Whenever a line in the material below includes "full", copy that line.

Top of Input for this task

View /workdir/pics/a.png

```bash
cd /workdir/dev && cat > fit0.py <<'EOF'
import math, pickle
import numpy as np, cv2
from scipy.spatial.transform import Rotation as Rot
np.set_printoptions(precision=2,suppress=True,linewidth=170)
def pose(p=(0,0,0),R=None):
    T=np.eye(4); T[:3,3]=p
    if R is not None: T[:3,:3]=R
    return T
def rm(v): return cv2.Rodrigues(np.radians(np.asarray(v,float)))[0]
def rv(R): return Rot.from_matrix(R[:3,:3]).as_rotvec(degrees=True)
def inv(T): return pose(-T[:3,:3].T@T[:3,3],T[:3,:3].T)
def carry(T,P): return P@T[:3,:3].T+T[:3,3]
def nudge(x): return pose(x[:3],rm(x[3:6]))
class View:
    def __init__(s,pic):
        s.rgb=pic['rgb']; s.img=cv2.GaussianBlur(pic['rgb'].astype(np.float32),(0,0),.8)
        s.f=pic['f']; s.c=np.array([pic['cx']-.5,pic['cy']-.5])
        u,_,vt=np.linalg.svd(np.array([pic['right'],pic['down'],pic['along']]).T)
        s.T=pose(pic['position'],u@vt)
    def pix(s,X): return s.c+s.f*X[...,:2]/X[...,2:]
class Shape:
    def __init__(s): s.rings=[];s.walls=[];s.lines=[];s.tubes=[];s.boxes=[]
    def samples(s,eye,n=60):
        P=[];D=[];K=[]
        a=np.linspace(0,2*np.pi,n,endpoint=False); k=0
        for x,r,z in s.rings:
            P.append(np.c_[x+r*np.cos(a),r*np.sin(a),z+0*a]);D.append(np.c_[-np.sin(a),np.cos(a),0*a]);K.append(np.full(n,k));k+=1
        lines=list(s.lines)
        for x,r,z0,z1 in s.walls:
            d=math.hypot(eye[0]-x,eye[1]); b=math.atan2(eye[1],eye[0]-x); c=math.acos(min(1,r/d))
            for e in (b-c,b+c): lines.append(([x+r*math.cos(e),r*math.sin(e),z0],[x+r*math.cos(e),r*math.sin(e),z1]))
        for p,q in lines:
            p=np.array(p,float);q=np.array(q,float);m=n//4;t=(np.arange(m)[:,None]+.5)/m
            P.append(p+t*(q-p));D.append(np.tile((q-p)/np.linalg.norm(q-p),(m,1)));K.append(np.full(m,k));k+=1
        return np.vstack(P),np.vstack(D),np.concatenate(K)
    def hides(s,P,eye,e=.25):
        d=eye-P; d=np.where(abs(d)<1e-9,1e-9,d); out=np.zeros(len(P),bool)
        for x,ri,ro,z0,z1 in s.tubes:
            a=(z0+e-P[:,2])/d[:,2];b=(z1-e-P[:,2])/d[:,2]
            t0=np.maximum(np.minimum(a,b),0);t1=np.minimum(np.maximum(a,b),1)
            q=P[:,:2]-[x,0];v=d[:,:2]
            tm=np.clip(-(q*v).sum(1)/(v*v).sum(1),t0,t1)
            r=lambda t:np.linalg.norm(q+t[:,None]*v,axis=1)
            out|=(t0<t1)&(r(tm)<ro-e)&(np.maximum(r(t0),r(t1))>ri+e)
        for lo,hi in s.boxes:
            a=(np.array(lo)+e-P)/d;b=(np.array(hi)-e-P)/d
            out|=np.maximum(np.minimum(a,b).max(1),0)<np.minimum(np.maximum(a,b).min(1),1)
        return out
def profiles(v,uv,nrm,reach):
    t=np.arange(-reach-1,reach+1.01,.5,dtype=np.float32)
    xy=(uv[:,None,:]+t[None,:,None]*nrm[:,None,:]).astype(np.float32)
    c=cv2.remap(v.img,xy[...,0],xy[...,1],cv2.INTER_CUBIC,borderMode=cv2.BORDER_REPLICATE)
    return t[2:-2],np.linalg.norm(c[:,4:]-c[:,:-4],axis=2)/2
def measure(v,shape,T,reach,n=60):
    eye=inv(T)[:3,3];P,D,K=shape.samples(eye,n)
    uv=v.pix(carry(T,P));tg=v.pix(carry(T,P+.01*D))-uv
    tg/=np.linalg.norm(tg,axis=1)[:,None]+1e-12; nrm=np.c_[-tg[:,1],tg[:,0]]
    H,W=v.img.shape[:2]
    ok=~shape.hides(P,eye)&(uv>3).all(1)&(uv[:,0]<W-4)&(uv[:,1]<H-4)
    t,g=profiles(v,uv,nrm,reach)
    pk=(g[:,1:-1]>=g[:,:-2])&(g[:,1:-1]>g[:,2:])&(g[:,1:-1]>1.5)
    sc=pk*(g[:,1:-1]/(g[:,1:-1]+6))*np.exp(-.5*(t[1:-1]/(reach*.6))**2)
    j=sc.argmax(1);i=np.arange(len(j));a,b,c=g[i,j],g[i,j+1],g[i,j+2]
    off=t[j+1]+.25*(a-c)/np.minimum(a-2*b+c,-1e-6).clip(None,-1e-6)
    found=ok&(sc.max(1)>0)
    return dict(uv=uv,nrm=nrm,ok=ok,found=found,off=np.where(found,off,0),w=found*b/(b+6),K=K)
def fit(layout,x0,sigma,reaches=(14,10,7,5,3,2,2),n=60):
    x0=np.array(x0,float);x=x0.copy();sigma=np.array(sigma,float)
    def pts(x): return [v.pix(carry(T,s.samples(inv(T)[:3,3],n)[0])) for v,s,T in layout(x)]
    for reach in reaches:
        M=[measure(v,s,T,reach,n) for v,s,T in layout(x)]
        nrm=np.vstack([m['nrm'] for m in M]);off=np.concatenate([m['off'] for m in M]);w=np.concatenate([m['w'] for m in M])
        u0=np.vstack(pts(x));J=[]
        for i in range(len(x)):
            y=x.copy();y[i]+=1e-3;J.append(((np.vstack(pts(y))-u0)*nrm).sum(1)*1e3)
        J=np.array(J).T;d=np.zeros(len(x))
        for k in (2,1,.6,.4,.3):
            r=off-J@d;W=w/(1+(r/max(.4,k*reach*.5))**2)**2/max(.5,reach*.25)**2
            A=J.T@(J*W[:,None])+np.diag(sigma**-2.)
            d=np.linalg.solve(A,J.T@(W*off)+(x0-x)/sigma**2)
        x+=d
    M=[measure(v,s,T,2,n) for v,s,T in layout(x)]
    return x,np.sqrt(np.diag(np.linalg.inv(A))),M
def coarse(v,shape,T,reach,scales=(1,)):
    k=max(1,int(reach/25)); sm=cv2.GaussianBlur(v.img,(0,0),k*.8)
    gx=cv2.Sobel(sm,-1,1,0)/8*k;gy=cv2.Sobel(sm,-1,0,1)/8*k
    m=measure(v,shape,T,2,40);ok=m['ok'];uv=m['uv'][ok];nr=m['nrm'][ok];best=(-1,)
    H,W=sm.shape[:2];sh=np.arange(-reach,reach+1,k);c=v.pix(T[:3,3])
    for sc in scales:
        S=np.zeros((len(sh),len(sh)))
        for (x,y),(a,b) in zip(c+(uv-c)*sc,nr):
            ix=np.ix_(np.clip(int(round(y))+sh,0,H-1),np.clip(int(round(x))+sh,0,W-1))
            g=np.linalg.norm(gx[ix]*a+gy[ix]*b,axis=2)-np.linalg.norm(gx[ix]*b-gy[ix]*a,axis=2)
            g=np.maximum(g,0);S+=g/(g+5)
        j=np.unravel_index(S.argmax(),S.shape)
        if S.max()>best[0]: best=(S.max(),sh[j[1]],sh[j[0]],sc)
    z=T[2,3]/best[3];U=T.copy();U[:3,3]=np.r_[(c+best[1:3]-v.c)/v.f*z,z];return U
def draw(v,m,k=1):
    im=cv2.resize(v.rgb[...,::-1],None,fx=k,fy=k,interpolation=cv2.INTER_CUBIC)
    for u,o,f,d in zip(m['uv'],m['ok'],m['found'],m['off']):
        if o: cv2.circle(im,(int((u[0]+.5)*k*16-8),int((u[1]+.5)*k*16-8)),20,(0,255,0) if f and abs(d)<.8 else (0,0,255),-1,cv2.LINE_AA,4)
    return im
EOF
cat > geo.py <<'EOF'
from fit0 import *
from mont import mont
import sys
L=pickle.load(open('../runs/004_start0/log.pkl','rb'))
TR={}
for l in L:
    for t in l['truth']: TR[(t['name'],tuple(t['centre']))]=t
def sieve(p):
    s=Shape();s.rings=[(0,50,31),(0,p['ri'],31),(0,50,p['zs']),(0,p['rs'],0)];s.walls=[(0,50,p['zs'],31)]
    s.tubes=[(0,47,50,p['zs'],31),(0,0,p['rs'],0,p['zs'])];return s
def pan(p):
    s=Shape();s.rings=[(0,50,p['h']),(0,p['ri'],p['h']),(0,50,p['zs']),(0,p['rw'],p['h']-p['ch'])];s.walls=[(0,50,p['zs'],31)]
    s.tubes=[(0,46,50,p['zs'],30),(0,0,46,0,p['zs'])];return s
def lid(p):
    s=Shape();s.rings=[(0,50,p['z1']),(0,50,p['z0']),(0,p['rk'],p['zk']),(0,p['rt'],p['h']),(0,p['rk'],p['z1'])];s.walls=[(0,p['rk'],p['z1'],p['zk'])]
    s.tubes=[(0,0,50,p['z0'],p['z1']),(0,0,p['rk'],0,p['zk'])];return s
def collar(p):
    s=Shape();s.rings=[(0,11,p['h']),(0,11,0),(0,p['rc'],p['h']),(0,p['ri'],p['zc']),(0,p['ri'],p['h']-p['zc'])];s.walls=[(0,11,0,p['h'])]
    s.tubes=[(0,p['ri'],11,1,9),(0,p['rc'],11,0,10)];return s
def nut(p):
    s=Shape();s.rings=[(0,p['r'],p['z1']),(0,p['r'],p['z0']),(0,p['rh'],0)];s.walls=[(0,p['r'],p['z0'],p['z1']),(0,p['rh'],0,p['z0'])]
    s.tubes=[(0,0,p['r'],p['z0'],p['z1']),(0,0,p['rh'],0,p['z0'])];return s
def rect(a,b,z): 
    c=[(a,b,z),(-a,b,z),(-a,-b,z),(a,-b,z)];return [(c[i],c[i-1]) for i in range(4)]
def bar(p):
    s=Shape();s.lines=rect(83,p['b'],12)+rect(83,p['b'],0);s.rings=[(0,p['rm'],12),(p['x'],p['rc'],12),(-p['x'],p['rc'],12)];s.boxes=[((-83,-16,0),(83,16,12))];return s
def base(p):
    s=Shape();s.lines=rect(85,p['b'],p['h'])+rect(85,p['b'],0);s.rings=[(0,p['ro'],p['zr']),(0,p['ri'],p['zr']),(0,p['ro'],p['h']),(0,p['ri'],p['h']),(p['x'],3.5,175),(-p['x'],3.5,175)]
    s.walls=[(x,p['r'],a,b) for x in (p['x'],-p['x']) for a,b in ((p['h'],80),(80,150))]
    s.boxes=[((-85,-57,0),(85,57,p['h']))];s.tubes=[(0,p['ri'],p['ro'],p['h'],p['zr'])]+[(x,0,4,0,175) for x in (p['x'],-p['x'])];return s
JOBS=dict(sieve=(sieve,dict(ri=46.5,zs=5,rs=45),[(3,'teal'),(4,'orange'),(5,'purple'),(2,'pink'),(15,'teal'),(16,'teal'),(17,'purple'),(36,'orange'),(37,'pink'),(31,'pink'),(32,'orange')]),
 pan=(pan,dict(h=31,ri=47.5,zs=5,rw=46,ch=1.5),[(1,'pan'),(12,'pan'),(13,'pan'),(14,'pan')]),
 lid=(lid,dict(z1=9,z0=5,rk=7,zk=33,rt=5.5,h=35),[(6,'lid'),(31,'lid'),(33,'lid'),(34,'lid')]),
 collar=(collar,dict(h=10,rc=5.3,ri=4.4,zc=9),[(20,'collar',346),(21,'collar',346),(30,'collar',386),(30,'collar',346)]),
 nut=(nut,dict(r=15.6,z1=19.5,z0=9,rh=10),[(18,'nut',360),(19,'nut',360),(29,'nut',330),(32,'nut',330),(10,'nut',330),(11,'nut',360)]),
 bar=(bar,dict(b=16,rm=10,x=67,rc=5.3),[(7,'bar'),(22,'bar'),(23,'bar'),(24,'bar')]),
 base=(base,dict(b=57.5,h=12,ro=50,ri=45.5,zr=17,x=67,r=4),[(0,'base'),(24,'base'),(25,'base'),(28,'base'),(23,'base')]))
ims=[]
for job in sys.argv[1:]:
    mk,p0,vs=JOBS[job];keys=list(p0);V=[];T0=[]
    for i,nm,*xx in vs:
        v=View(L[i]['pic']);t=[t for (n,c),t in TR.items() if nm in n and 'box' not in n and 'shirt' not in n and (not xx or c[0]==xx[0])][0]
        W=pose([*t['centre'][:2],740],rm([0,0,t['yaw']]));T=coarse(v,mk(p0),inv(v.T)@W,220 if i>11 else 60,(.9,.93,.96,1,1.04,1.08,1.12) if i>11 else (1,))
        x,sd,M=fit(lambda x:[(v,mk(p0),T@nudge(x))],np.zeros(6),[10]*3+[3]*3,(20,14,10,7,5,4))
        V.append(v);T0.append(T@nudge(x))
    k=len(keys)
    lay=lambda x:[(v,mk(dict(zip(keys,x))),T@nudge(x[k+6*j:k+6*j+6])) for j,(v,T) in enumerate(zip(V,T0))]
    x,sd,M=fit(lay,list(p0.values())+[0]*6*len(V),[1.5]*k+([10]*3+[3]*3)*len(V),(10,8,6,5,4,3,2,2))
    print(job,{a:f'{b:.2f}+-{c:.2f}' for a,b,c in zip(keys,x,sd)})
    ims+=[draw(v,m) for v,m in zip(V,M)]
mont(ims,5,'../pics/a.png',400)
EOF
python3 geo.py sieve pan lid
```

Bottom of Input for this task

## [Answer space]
            P.append(np.c_[x+r*np.cos(a),r*np.sin(a),z+0*a]);D.append(np.c_[-np.sin(a),np.cos(a),0*a]);K.append(np.full(n,k));k+=1
            P.append(p+t*(q-p));D.append(np.tile((q-p)/np.linalg.norm(q-p),(m,1)));K.append(np.full(m,k));k+=1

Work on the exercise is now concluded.